I’m with Meredith. New shiny communications initiatives are all well and good, but it’ll take more than that to attract me back to ALA.

I’ve weighed in before on how ALA must change if it gives a flying flip about me and people like me. I’m disinclined to repeat myself. I’ll merely add that Meredith’s points 1, 7, 8, and 9 resonate strongly with me as well.

Yes, it is assuredly a problem that ALA is a behemoth without a welcoming public face. My fear, though, is that we’ll get a shiny makeover of the public face without the slightest attention to more substantive issues. ALA needs to be more than Librarian Kaffeeklatsch Central, and no, the lobbying arm (which, I note with annoyance, has barely noticed the CURES Act) is not enough to grant relevance.

If ALA is smart, ALA will see the writing on the wall too. Librarians are finding valuable and congenial ways to network that have nothing whatever to do with ALA. Being Librarian Kaffeeklatsch Central will be less and less a draw as time passes. ALA will have no choice but to do more and look deeper if it wants to capture Gen-X and Millennial librarians.

Moreover, I think ALA consistently asks itself the wrong question about the relationship between services and money. If you read Michael Golrick’s response to Meredith’s post, you see the default question ALA asks: “How can we find money to offer valuable services?”

Wrong question, especially these days. The right question is “How can we offer valuable services as inexpensively as possible?” And if you scroll a bit further down Meredith’s comment section, you see “docwolf” speaking to that theme. I want to see ALA doing that financial audit I spoke of, and the sooner the better.

I will repeat one section of the previous post, because I think it bears repeating:

Another thing, though, as long as I’m in rant-mode. I don’t buy the “I pay dues so that I’ve got the right to kvetch” argument, at least where ALA is concerned. ALA listens to dollars, not librarians; the response on the Council list to the speakers’ flap (detailed over at Meredith’s) says that loud and clear.
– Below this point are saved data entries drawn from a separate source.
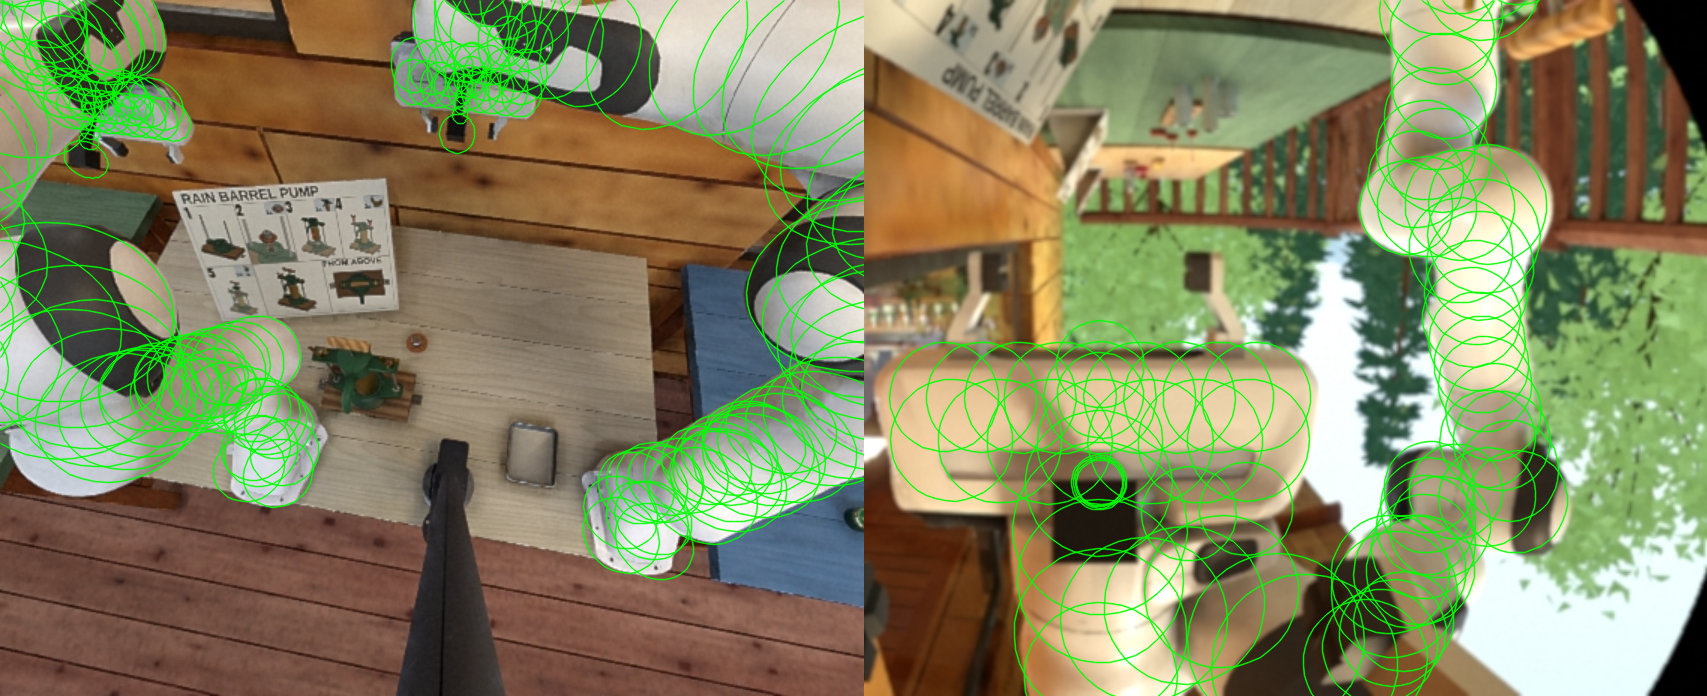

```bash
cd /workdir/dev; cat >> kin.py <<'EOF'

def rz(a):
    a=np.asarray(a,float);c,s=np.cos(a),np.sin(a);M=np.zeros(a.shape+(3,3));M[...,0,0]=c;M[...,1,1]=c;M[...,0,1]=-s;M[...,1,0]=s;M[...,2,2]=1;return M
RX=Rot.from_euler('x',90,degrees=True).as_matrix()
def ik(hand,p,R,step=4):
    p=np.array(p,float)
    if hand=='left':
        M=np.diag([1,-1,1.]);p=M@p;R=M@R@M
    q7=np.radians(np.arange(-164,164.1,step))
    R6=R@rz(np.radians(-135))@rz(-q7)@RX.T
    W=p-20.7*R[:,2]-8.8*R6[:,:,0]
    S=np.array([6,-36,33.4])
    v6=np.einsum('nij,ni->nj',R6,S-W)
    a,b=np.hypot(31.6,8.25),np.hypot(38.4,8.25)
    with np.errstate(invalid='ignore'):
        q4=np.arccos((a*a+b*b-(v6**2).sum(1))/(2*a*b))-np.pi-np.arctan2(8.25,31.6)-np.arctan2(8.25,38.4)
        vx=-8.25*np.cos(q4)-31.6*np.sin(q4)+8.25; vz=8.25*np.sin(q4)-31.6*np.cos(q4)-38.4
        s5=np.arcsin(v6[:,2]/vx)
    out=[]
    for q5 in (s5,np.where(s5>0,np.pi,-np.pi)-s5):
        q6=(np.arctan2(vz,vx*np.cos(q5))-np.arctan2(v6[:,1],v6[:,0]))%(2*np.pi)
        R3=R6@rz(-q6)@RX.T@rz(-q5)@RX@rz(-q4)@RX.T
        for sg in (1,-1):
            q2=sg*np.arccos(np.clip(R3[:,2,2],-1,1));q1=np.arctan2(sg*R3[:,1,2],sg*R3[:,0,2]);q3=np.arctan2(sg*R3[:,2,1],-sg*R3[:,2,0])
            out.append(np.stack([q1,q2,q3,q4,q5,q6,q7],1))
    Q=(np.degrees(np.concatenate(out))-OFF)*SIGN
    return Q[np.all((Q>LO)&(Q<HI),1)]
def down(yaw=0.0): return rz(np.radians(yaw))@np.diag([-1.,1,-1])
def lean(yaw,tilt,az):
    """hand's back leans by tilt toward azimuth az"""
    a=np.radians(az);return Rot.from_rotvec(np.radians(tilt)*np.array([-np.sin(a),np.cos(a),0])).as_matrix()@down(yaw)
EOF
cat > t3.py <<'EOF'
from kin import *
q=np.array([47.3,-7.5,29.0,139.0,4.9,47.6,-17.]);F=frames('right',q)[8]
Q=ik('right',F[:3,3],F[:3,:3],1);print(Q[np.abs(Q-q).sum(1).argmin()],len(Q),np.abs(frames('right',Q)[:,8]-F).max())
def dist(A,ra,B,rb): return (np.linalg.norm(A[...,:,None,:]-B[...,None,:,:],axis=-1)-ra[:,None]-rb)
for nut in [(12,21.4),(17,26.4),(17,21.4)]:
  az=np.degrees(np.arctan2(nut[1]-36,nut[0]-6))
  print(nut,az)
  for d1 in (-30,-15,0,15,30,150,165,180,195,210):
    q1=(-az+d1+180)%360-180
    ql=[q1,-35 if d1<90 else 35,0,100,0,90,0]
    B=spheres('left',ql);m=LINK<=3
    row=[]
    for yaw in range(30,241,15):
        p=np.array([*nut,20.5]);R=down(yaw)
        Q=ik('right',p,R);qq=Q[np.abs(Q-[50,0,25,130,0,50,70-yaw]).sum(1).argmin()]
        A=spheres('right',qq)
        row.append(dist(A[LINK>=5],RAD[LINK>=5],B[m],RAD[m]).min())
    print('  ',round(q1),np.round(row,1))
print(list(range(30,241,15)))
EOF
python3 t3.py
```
Continuing to write them checks despite serious qualms about them positively deafens their ears to your words. It’s a speech act whose perlocutionary impact is “ALA right or wrong!”

The eminently logical response from ALA? “Sure, they whine, but where they gonna go? They can whine all they want as long as the checks clear.”

Drop your ALA membership today, and cite Meredith’s post for why. I’m deadly serious. If we want the organization back, we’re going to have to hurt it first.